October 2015 alone saw more than a dozen major deals in the renewable energy sector, most notably Sany Group, China, announcing plans to invest US$3bn in Indian renewables by 2020, Chint Group, China, announcing plans to invest US$2bn of Indian renewables by 2020, the new SoftBank/Foxconn/Bharti joint venture signing its first US$2bn memorandum of understanding (MoU) in Andhra Pradesh for 3GW of renewables and the German government pledging €1.5 billion over five years to support India’s solar energy expansion through a German-Indian solar partnership.

The November 2015 SunEdison solar auction win of 500MW at Rs4.63/kWh (US7.1c) sets a record low solar price, 10% lower than the previous record low set just two months ago.
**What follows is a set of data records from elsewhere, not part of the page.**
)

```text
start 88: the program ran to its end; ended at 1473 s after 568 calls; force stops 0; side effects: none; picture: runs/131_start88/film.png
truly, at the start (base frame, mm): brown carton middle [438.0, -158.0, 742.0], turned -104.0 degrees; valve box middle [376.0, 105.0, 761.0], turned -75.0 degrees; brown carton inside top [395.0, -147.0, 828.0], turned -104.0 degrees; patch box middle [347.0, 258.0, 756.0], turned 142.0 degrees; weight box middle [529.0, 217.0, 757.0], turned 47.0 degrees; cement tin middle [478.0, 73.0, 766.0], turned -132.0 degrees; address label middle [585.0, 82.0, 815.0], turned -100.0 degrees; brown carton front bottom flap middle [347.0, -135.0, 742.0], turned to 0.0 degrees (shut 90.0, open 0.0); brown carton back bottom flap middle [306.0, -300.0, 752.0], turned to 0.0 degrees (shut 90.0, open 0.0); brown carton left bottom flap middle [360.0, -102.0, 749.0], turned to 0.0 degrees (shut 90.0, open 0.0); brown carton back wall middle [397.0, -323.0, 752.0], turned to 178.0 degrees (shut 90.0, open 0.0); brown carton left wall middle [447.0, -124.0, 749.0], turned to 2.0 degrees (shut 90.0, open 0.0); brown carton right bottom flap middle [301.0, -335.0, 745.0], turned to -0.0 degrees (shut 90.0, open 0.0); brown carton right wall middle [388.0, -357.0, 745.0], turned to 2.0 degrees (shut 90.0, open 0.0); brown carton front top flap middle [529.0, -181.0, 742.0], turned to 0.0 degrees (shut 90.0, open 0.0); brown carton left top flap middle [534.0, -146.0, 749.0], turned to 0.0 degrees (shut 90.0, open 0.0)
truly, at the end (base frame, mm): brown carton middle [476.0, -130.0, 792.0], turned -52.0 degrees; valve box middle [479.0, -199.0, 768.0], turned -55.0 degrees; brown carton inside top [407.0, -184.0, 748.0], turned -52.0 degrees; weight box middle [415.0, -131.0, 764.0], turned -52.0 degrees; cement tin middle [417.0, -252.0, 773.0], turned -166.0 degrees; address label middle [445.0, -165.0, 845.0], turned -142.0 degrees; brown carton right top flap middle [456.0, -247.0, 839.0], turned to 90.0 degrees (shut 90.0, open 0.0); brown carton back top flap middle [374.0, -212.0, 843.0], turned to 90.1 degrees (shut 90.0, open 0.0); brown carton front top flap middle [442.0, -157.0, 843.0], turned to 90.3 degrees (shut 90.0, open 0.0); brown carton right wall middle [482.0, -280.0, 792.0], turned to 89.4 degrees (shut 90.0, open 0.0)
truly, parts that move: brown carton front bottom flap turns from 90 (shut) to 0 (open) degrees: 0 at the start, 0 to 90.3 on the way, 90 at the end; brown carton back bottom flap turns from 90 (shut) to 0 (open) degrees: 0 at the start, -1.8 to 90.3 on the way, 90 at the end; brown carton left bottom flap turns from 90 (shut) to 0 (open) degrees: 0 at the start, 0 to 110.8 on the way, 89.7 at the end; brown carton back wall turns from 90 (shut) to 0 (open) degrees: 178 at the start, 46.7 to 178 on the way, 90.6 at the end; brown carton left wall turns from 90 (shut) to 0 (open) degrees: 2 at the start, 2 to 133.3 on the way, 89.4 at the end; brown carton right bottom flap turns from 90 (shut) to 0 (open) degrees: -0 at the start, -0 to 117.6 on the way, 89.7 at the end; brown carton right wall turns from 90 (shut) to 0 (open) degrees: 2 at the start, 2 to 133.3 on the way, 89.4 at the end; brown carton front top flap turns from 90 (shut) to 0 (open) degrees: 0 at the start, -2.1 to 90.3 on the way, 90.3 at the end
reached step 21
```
The deflationary benefit of solar is stark – declining installation costs and real price annual declines locked in for 25 years.

The consequences for imported thermal coal are stark.

In line with Energy Minister Piyush Goyal’s repeated assertion that India’s reliance on thermal coal imports is not sustainable for the economy, rate payers, nor commercially viable for the coal-fired power plants involved, in the six months to September 2015, Indian coal imports have declined 6% year-on-year, culminating in a 27% collapse in the month of September 2015.

“The sharp, unexpected fall in India’s coal imports reinforces the fact that seaborne thermal coal is in structural decline,” said Buckley. “Coal India Ltd’s production and dispatch growth continued to accelerate in the seven months to October 2015, up 10% year-on-year, a gain forecast by no one just one year ago.”

“While there is quite simply no rational economic case for imported coal, the speed of renewable developments is now undercutting domestic fossil fuels.”

As a case in point, Reliance Power, one of the major private electricity generators in India, is reported to be exiting almost its entire coal and gas fired generation plant expansion plans that totalled 10GW at the start of 2015/16. Reliance Power has even gone so far as to seek to sell its 4GW Sasan coal-fired Ultra-Mega Power Plant, a project was only fully commissioned at the start of this year.

Reliance Power is now focused on profitable growth, which in India almost entirely revolves around its 6GW solar and 5.2GW hydro electricity expansion plans.

“Smart money is backing renewable energy,” concluded Buckley. “India is executing one of the most radical energy sector transformations ever undertaken and this year has shown that the flow of finance is matching the ambition.”

The report is available here.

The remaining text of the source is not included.